Do niedawna bezrobocie w naszym kraju osiągało rekordowe wyniki. Wykwalifikowanych absolwentów uczelni przybywało, zupełnie inaczej niż w przypadku miejsc pracy. Doskonale przygotowana kadra pracownicza była gotowa do zdobywania zawodowego doświadczenia, podczas gdy niestety nikt nie chciał im takiej możliwości zaoferować. Jeszcze kilka lat temu całkiem powszechne było przeświadczenie o tym, że po studiach i tak żaden absolwent nie znajdzie w Polsce pracy w swoim zawodzie. Większość młodych ludzi tym samym wyjeżdżała do krajów zachodnich, osiedlając Niemcy, Skandynawię, Anglię i Irlandię. Obecnie coraz częściej absolwenci polskich uczelni zostają w domu. Z czego to wynika?

Czy sytuacja w Polsce się zmienia?

Powszechna opinia o czasie pracownika zaczyna obiegać nasz kraj. Z takich głosów z pewnością najbardziej cieszą się wszyscy młodzi, którzy dopiero wkraczają na rynek pracy i zdecydowanie nie chcą opuszczać swojego kraju. Co więcej, coraz częściej słyszy się o rosnącym zapotrzebowaniu na wykwalifikowanych specjalistów nie tylko w zakresie nauk ścisłych, ale również wszechstronnie uzdolnionych humanistów. To z pewnością wynik rozwoju nowych technologii i tworzenia coraz to bardziej potrzebnych na miarę XXI wieku, stanowisk.

Deficyt specjalistów

Po raz pierwszy od ponad dwudziestu pięciu lat na rynku polskim zauważa się rosnące zapotrzebowanie na pracowników, którzy byliby wyspecjalizowani w jednej konkretnej dziedzinie.

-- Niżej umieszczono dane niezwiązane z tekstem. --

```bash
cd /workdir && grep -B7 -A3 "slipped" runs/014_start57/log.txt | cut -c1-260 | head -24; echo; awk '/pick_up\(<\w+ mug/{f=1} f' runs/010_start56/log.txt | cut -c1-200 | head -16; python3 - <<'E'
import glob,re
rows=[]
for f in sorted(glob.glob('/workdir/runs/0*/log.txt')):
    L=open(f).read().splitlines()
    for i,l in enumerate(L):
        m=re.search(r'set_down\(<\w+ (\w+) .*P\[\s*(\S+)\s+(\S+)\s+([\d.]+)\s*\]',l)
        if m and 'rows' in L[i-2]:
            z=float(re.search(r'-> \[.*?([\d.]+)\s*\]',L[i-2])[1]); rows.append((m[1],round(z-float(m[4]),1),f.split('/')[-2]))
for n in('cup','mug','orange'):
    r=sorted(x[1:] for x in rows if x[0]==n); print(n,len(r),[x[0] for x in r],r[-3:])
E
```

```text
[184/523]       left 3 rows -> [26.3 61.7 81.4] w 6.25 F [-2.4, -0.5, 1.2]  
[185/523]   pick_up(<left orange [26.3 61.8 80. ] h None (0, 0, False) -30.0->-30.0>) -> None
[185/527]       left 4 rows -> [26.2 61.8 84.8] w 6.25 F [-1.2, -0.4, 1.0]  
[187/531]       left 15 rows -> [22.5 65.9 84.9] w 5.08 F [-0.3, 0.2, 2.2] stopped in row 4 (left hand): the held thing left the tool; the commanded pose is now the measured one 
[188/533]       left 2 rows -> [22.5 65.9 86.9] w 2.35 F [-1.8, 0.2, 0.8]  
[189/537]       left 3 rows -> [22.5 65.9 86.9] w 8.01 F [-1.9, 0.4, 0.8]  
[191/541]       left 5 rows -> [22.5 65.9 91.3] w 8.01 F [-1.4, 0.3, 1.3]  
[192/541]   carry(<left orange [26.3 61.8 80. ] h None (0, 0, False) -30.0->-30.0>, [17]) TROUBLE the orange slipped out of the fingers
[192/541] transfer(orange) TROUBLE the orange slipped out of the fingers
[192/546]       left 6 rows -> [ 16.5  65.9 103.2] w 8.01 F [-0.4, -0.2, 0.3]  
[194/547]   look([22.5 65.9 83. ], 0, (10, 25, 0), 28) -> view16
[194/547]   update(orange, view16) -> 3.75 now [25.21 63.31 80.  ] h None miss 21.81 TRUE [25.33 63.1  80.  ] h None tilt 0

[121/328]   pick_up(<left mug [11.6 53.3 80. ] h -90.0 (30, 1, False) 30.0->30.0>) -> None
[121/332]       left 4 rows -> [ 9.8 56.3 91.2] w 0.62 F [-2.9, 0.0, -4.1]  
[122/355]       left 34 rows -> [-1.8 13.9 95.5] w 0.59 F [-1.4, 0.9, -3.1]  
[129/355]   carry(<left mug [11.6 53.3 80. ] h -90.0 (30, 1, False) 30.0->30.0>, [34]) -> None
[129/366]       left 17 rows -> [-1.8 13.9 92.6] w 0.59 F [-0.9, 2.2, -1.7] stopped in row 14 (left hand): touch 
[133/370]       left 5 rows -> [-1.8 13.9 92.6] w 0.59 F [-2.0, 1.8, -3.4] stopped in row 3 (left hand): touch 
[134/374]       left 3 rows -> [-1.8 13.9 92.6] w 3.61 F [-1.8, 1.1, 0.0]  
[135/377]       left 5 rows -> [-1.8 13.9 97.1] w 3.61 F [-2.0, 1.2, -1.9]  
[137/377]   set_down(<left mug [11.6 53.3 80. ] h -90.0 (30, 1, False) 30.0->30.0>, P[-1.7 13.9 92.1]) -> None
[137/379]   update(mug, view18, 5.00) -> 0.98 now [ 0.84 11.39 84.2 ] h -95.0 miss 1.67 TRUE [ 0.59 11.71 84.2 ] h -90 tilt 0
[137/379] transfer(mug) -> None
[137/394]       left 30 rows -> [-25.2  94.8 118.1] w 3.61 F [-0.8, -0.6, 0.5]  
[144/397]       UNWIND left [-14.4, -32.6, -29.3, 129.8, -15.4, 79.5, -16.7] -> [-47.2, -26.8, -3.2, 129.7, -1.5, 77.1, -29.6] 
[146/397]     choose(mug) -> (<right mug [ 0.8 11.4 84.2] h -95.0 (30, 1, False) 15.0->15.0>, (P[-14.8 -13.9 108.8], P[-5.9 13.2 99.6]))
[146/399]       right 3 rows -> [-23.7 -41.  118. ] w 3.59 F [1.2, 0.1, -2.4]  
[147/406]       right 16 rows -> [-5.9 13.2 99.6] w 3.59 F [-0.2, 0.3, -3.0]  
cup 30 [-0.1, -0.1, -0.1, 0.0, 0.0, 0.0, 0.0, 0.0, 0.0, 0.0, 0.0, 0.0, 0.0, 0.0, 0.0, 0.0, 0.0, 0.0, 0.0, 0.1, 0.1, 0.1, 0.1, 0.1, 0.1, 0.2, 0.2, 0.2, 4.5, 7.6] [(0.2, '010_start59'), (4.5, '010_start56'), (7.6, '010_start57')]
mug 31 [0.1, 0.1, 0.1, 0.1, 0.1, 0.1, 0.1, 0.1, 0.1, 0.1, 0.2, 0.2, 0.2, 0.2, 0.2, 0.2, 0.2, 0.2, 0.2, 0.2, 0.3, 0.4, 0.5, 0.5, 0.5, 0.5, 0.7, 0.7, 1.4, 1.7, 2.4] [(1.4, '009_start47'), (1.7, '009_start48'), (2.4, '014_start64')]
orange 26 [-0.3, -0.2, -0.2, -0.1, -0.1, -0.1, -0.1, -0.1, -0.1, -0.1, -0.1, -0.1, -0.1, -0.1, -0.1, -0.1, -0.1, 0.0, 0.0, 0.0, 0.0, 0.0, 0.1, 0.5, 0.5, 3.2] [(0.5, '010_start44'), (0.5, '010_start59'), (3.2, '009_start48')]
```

To zjawisko, które cieszy nie tylko państwowych ekonomistów, ale przede wszystkim większość absolwentów rodzimych Uniwersytetów i Politechnik.

Zobacz, jakie zawody stają się najczęściej pożądanymi stanowiskami dla polskich pracodawców:

  • Programista,
  • informatyk,
  • specjalista do spraw IT,
  • kontroler finansowy,
  • specjalista do spraw e-commerce,
  • inżynier jakości,
  • pracownik HR,
  • key account manager oraz wszelkiego rodzaju,
  • specjaliści ze znajomością przynajmniej dwóch języków obcych.